第257話 超秘密主義鎖国国家
一時間遅れました……。
「ふあ……」
二度寝から起きたら十一時だった。
まだ眠い。けどこれ以上寝たら「健康な心身は健康な生活によって培われるんです」って、頭の中のクロに怒られる。
まだ眠気を訴える脳を魔法で無理やり醒まして起き上がり、いつの間にかベッドの横に落ちてたゴラスケを抱きかかえた。
部屋の扉を開けると、大きな甲板と帆が見えた。
昨日の夜から借りている高速帆船。あの忌々しい全神国を出発した私たちは、クロ、スイ、オトハ、リーフと別れて海洋国家スギノキへ向かっている最中。
「お、起きたかステア」
「やあ、おはよう」
「ん。おはよ」
「姫さんは上だぞ」
海を眺めて話してたルシアスとオウランに挨拶して、わたしは階段を昇った。
途中、何人かの船員とすれ違ったけど、誰も私に見向きもせずに静かに仕事をしている。
全員私が洗脳してるから当たり前だけど。
「あと、何日?」
「四日程度かと思われます、ステア様」
「ん」
舵を取っている男に質問した後は、船の一番後ろの所に大きなビーチチェアとビーチパラソルを勝手に置いて寛いでる人のところに向かった。
「あらステア。おはよう」
「ん、おはよ、お嬢」
お嬢は私に気付くと、サングラスを上にあげてニコッて笑った。
水着姿で、完全にバカンス気分みたい。初日に穴が開くほど見てたルシアスは目つぶしされてた。

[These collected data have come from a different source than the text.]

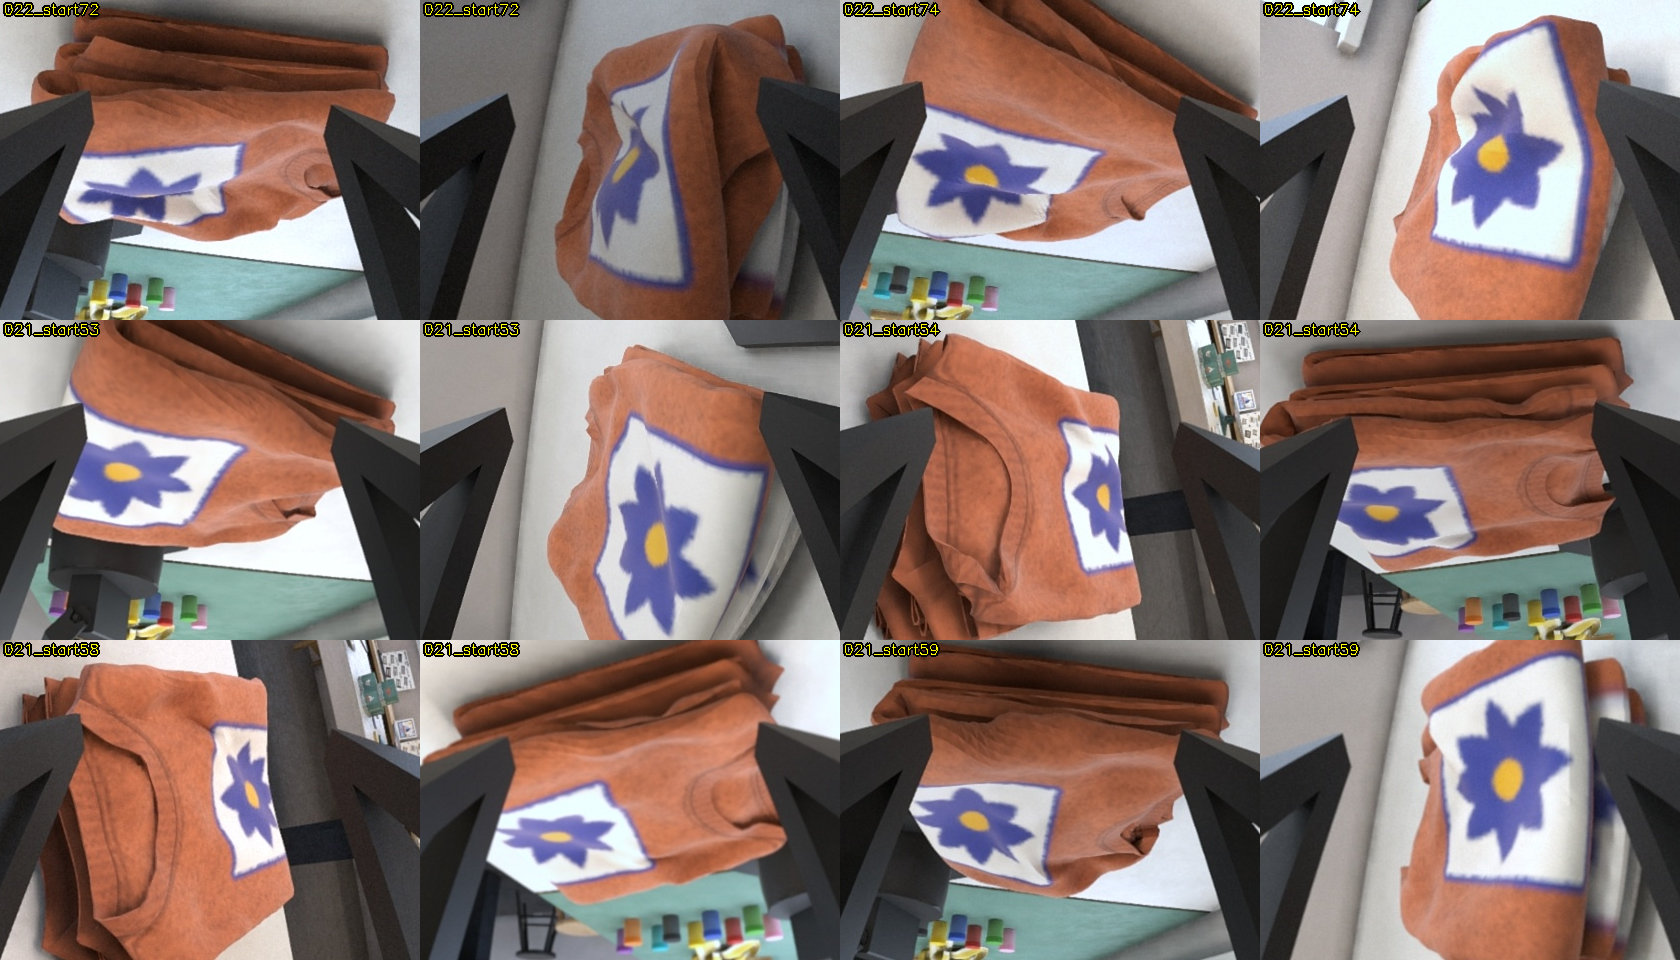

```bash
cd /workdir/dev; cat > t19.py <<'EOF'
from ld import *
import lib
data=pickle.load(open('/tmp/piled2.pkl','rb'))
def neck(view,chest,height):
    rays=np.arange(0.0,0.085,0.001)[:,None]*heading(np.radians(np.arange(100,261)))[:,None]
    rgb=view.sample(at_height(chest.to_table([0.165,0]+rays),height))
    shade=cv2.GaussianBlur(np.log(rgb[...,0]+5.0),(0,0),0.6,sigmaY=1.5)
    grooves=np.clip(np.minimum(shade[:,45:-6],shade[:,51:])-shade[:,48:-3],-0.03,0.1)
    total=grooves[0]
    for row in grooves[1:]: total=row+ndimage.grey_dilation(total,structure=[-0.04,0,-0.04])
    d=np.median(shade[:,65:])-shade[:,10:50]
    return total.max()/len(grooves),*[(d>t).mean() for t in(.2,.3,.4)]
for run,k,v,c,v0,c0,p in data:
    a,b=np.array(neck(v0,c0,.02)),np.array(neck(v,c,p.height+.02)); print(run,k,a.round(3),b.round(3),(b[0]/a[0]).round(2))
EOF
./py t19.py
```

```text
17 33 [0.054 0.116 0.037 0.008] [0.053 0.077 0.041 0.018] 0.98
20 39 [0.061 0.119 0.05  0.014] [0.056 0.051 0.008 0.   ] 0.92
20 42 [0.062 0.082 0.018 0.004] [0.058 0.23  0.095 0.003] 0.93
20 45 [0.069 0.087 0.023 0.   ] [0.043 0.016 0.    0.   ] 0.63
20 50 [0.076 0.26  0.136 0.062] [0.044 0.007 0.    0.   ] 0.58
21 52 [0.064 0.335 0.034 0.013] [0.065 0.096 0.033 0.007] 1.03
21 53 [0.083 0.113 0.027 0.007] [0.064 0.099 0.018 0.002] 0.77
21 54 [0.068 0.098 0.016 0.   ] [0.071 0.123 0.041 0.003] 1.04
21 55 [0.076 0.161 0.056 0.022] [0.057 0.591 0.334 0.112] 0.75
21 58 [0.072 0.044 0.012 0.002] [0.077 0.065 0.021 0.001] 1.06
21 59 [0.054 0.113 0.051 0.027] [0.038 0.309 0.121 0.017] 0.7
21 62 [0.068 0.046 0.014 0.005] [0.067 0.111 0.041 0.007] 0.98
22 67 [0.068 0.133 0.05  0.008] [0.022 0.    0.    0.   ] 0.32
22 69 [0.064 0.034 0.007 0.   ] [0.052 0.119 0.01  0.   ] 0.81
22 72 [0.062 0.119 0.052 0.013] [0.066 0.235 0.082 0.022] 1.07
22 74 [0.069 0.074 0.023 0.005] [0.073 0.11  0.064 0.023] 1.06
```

お嬢の日焼けがちょっと心配だったけど、光魔術師のお嬢は日光の負の影響を受けないから焼けないみたい。
いつもの綺麗な白い肌で、お嬢は私に手招きした。
「ほら、こっち来なさい。お話しましょ?」
「ん」
私はお嬢の隣に座って、お嬢のジュースをちょっと貰った。
美味しい。甘くて幸せ。
最近はやることないから、ずっとこんな感じ。
一日中お嬢のそばで、堕落して過ごしている。
……二年お嬢に会えなかった分を取り戻すみたいで、すごくうれしい。
「おいおい、相変わらず良い御身分だなお前ら」
「ノアマリー様、今日はスギノキへの上陸作戦について説明するってあなたが……」
「あら、そういえば」
お嬢は仕方なしというように起き上がって、伸びをしてから立ち上がった。
その様子にいち早くオウランは目を隠し、ルシアスも逡巡の後に横を向く。学習したらしい。
「じゃあ、さっさと始めて終わらせるわよ。この説明もだけど、攻略自体も」
「ん。早く、クロに、会いたい」
「うん、僕もリー……オトハに」
「隠さなくていいだろお前、本人以外全員知ってんだからよ」
「我が側近ながら攻略難易度鬼の恋愛に臨むものねえ。最強・鈍感・天然・クール、男が堕とし難い要素全部盛りみたいな子よ?」
「う、うう……」
全神国にオトハと行った後に帰って来たら、オウランのリーフへの感情が行く前と真逆になってるときは思わず自分の魔法の故障を疑った。
でもその後の反応を見て、本当にリーフが好きになってると確信した。仲間の詮索はあまりやらないようにしてるから記憶見てないけど、何があったんだろう。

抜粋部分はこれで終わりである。